Special_Ed wrote:I have a question for you, Animan. To many of us "white guys" it always appears that the minority groups like NAACP want to segrgate themselves from all other groups because they're always the first to slap these PC names on themselves instead of medling with everyone else. Does it seem that way to you too as being part of that community? I had this class in college where the proffesor was completely like that and he even griped about good things. For example he said every time a black person wins and Oscar it's a slap in the face to their community. Do most black people really feel that way or is that just the very noisy minority?

Song of the South not only makes white people look stupid, but Uncle Remus is portrayed as the wisest man on the plantation. All the white folks respect him and they all go to him for advice. I think it's a shame there are people who find this offensive. They say the black people in the film are slaves but the film clearly takes place after that period. And being historically accurate, many former slaves did stay on at their plantations if they were treated well and it's clear that the people in this film are. I think it's all just complaining over nothing and by this point the film has this huge reputation that when people actually see it that are expecting this big racist parade will be very disapointed..
Well, you've got part of it right.

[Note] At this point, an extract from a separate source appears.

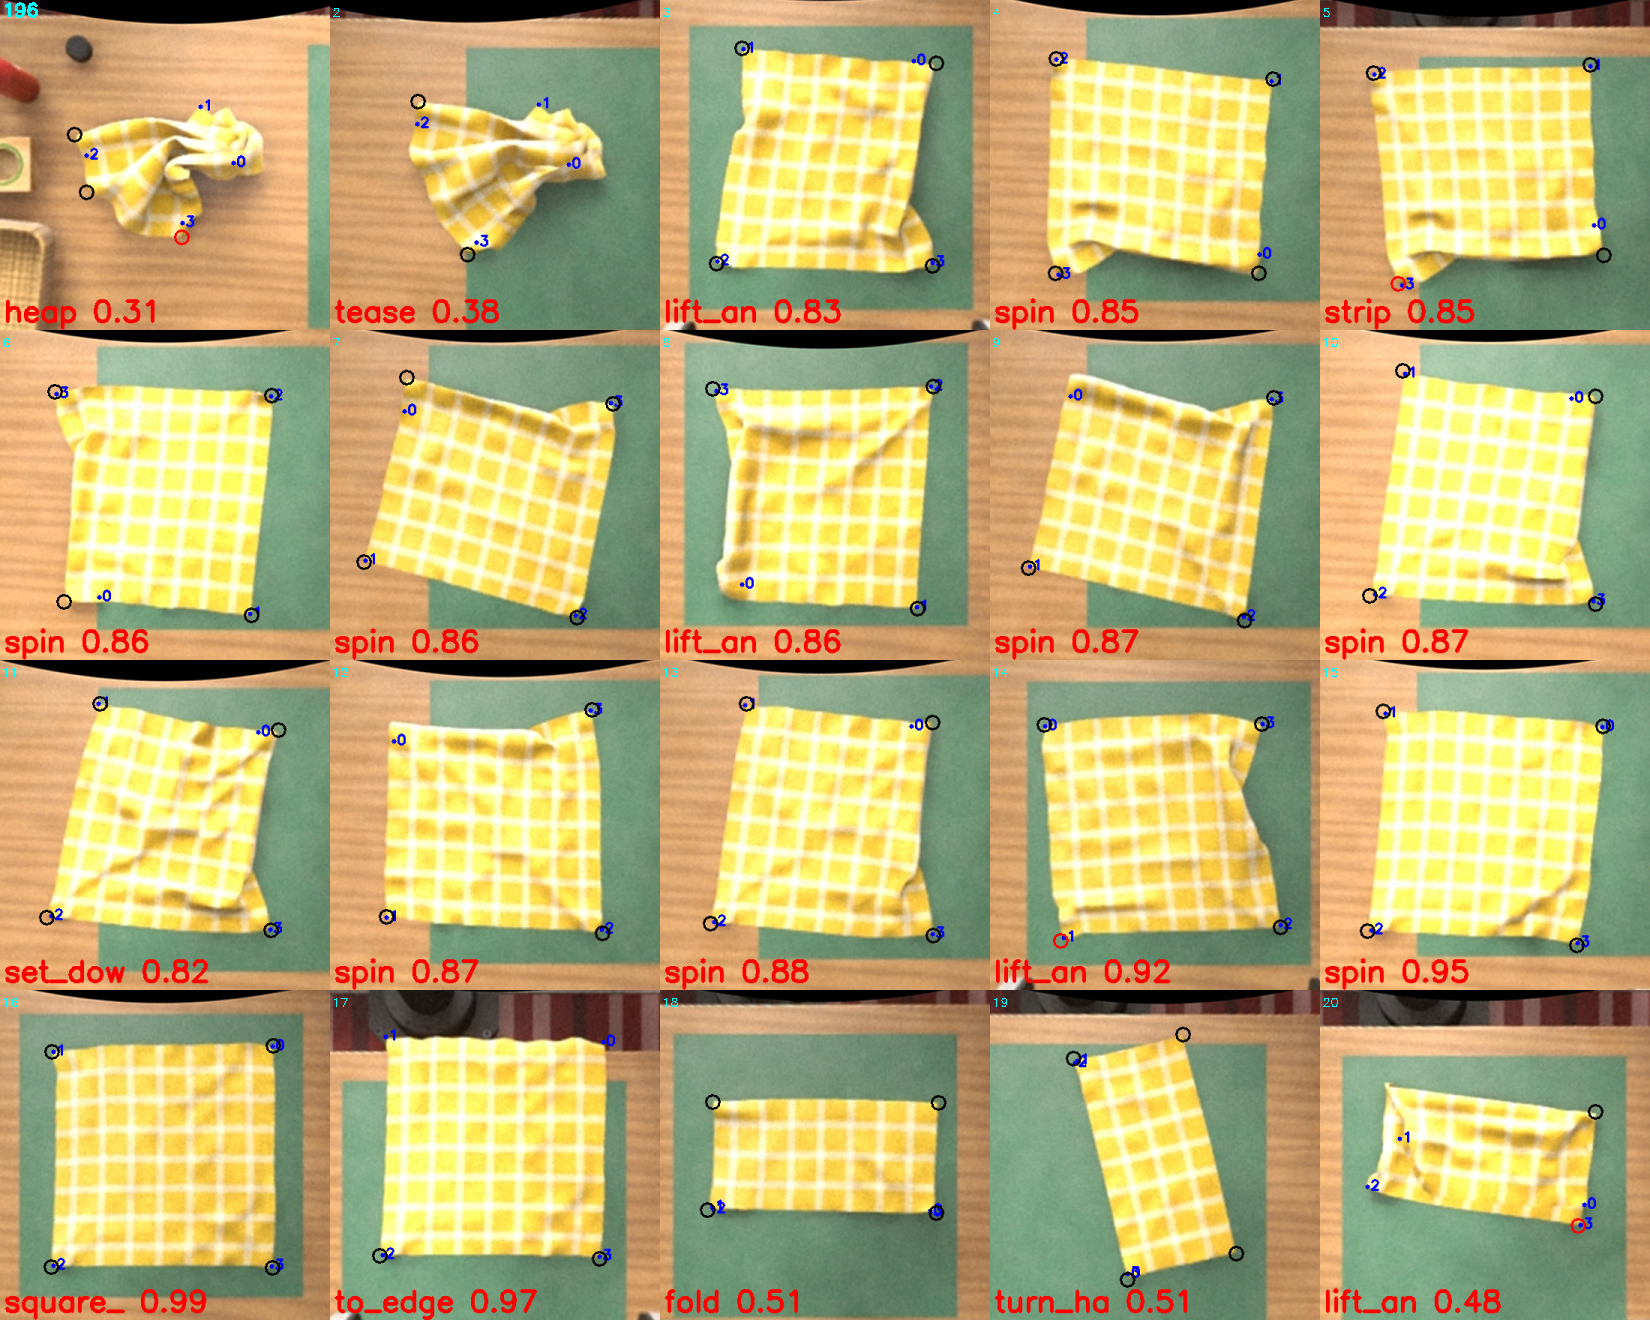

No, I don't think the NAACP self segregates or even puts PC names on themselves; the latter is actually something that a few self-imposed "leaders" of the black community imposed on the larger black community (i.e. the term African-American..who determined it was bad to be called black??). The problem the NAACP has now is that they haven't changed with the times. The U.S. is different from what it was in the 50's, 60's, and 70's. The problems we face are different and more subtle now. But I will stop short of discrediting an organization that has fought for the civil rights of American citizens through the years valiantly. They just lost direction in recent years. And your college professor is daft! I can tell you first-hand that people in the black community, as a whole, rejoice everytime a black person wins an Oscar. It means our recognition as equals by the majority has moved that much closer to being realized.
Now, with Song of the South, I understand what you're saying and hear where you're coming from. It's just that it is almost impossible for you to understand where people of my race are coming from on this. What has many upset is the stereotyping of race. Good ol' Uncle Remus, he so wise and kind, yassuh! It's like a favorite pet or something. To many, he is just a step up from the caricature of Amos 'n Andy (I don't agree, but I understand why someone would feel that way). I'm not saying this was what the Disney people were trying to perpetrate when they made Song of the South, I'm just saying that when you are part of a group that has been subjected to hundreds of years of demeaning, degrading, and outright cruel treatment, it's a little hard to get over :? . It makes you suspect of things, even, sometimes, the innocent things. Like I said though, I think a movie like this is a part of our heritage, good or bad, and it should be preserved and unedited. People should be allowed to draw their own conclusions.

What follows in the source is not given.